Monday, January 9, 2023

Rest Is Not Death



We started easing back into our regular homeschool routine all of last week. The girls did the majority of their schoolwork everyday, though this week and for many more weeks, there will be even more schoolwork each day. 

We are still beginning school days by listening to Scripture and drawing. I've illustrated another Sertillanges quote. See the picture above. I'm thinking of making a calendar of quotes once I have twelve or more. 

The youth group and 56ers, the fifth and sixth grade group at church, started up again last week. This week, both our co-ops, art classes, piano lessons, and dodgeball also start up, so we will be back into a fuller than full swing of things by week's end. 

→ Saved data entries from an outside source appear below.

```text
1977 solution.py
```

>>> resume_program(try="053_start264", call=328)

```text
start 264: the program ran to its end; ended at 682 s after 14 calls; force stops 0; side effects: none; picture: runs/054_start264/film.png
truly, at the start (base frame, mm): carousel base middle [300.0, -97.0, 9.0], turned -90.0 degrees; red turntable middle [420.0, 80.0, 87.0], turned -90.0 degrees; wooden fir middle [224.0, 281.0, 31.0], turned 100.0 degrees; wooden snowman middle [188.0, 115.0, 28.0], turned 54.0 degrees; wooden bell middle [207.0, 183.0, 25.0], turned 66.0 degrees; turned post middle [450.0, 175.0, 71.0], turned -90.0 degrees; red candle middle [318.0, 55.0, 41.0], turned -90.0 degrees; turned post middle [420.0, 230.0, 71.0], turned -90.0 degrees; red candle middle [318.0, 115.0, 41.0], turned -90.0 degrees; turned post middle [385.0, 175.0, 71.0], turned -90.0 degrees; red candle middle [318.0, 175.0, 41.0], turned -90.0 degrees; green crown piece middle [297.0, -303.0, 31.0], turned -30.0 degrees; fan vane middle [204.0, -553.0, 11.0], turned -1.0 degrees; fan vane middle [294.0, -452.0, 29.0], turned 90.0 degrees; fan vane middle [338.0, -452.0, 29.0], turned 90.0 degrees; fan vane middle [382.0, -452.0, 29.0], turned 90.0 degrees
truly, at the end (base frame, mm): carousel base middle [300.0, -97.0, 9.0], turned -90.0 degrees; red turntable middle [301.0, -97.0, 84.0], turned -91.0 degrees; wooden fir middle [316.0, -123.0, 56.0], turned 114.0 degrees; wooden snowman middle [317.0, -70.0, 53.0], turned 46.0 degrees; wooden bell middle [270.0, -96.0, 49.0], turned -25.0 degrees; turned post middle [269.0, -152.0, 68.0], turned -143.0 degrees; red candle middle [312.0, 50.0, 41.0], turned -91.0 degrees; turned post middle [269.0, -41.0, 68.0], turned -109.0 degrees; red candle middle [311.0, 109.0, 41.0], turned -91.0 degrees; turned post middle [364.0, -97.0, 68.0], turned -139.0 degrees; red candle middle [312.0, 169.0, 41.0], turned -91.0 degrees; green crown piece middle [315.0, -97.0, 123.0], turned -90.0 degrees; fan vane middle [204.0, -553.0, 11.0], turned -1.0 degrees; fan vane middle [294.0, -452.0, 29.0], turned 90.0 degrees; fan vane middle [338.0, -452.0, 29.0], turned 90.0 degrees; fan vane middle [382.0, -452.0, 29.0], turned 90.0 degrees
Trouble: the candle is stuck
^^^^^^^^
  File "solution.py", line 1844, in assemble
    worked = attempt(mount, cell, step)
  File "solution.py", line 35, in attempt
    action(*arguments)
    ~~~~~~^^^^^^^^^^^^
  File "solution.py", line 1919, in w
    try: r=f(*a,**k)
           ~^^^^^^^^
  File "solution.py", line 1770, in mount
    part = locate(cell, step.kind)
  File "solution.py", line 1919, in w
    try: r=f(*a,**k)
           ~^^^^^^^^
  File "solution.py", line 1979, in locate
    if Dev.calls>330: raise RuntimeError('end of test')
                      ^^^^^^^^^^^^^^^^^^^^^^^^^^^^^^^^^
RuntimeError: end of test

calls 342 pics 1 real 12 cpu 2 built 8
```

I spent the majority of Friday and Saturday, and even a few hours Sunday, quietly building the spring schedule for one of our co-ops where I serve as their Coverage Coordinator. At this particular co-op, there are between ten and twenty classes for three hours in a row, approximately forty parents to place each hour, and we survey parents for their preferences, so the schedule took several hours of intense focus. I did basic housework, planned meals for the coming week, made meals each day, supervised the girls' chores and schooling, had several conversations with Dwayne, but the schedule took the best of my energies the last few days. I was pleased to send the schedule to everyone this morning complete, and I'm pleased that every parent is in at least one class where he or she most wanted to serve.  

It was a mild winter day yesterday, so after church, we made a fire in our fire pit with wood collected from the yard over the last several weeks. It's incredible how much wood falls from the trees each fall and winter! The trees literally throw off limbs, big and small, that no longer serve them. There is a lesson there. 

But it was still winter in Connecticut, so we all got on our real coats, picked up yard debris in the gentle sunshine, fed the sticks to the fire and/or poked the fire with them, sat around, soaked in warmth till our shins and cheeks burned red hot, read another portion of The Hobbit aloud, and made Smores, of course. 

After everyone else grew tired of sitting and went on to other tasks, I remained, and rested there. Rest is not death, after all. I prayed about the coming week, the coming weeks, the season. It was the Sabbath and the day before the beginning of the first day of the first week of another busy season. So it was time given for prayer.